Later versions of the robots were exhibited at the Festival of Britain in 1951 . Walter emphasized the importance of fully analog electronics to simulate brain processes, while his contemporaries, such as Alan Turing and John von Neumann , saw their implementation of intelligent processes more in the areas of digital predictability. Walter inspired subsequent robotics researchers such as Rodney Brooks , Hans Moravec and Mark Tilden . Modern versions of Walter's "Turtles" can be found today in the form of BEAM robots.
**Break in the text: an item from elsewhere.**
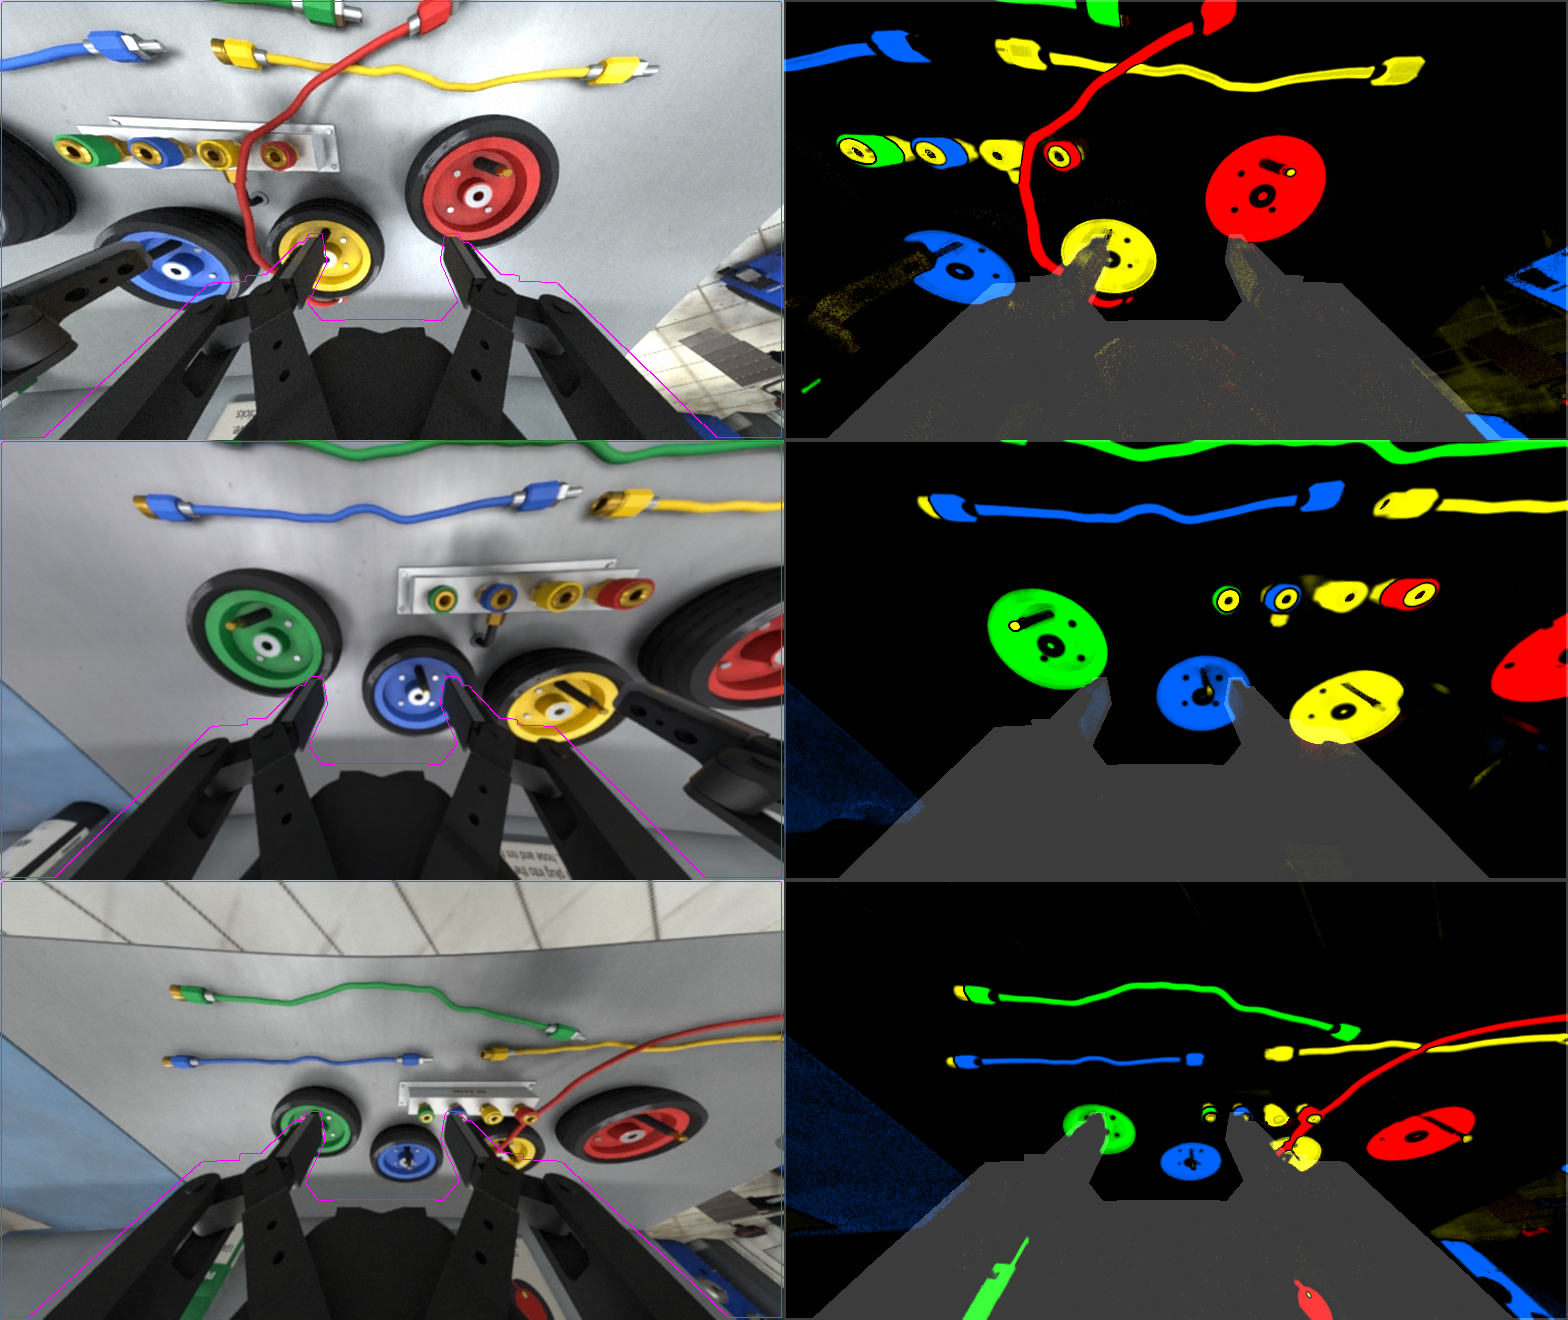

In 1995 one of the original tortoises was recreated by Owen Holland at the University of West England - using some original parts. A second-generation turtle is on display at the Smithsonian .

Fonts (selection)

  • The Living Brain . Duckworth, London 1953.
  • An imitation of life . In: Scientific American . tape 182 , no. 5 , 1950, pp. 42-45 .
  • A machine that learns . In: Scientific American . tape 185 , no. 2 , 1951, p. 60-63 .
  • Contingent negative variation: An electrical sign of sensorimotor association and expectancy in the human brain . In: Nature . tape 203 , 1964, pp. 380-384 .

Web links

Individual evidence

  1. ^ Ray Cooper: (William) Gray Walter (1910–1977) , in: Oxford Dictionary of National Biography , Oxford University Press 1985–1990, ISBN 978-0-19-861411-1 .
  2. ^ Walter J. Freeman (University of California at Berkeley, USA): W. Gray Walter: Biographical Essay , in: Encyclopedia of Cognitive Science , 2003, Volume 4, pp. 537-539, ISBN 978-0-470-01619- 0 , PDF ( Memento from April 25, 2015 in the Internet Archive )
  3. ^ WG Walter, R. Cooper, VJ Aldridge, WC McCallum, AL Winter: Contingent negative variation: An electrical sign of sensorimotor association and expectancy in the human brain. In: Nature. Volume 203, July 1964, ISSN  0028-0836 , pp. 380-384, PMID 14197376 .
  4. Cornelis HM Brunia: CNV and SPN: Indices of anticipatory behavior , in: Marjan Jahanshahi, Mark Hallett (Ed.): The Readiness Potential: Movement-Related Cortical Potentials , Springer Science & Business Media 2003, pp. 207-227, ISBN 0 -306-47407-7 , p. 207.
  5. ^ Ray Cooper: The discovery of the contingent negative variation (CNV) , In: Current Contents Life Sciences 21, May 27, 1985, PDF
  6. Cornelis HM Brunia: CNV and SPN: Indices of anticipatory behavior , in: Marjan Jahanshahi, Mark Hallett (Ed.): The Readiness Potential: Movement-Related Cortical Potentials , Springer Science & Business Media 2003, pp. 207-227, ISBN 0 -306-47407-7 .
  7. Steven P. Wise: Movement selection, preparation, and the decision to act: neurophysiological studies in nonhuman primates , in: Marjan Jahanshahi, Mark Hallett (eds.): The ready potential: Movement-Related Cortical Potentials , Springer Science & Business Media 2003 , Pp. 249-268, ISBN 0-306-47407-7 , pp. 260-262.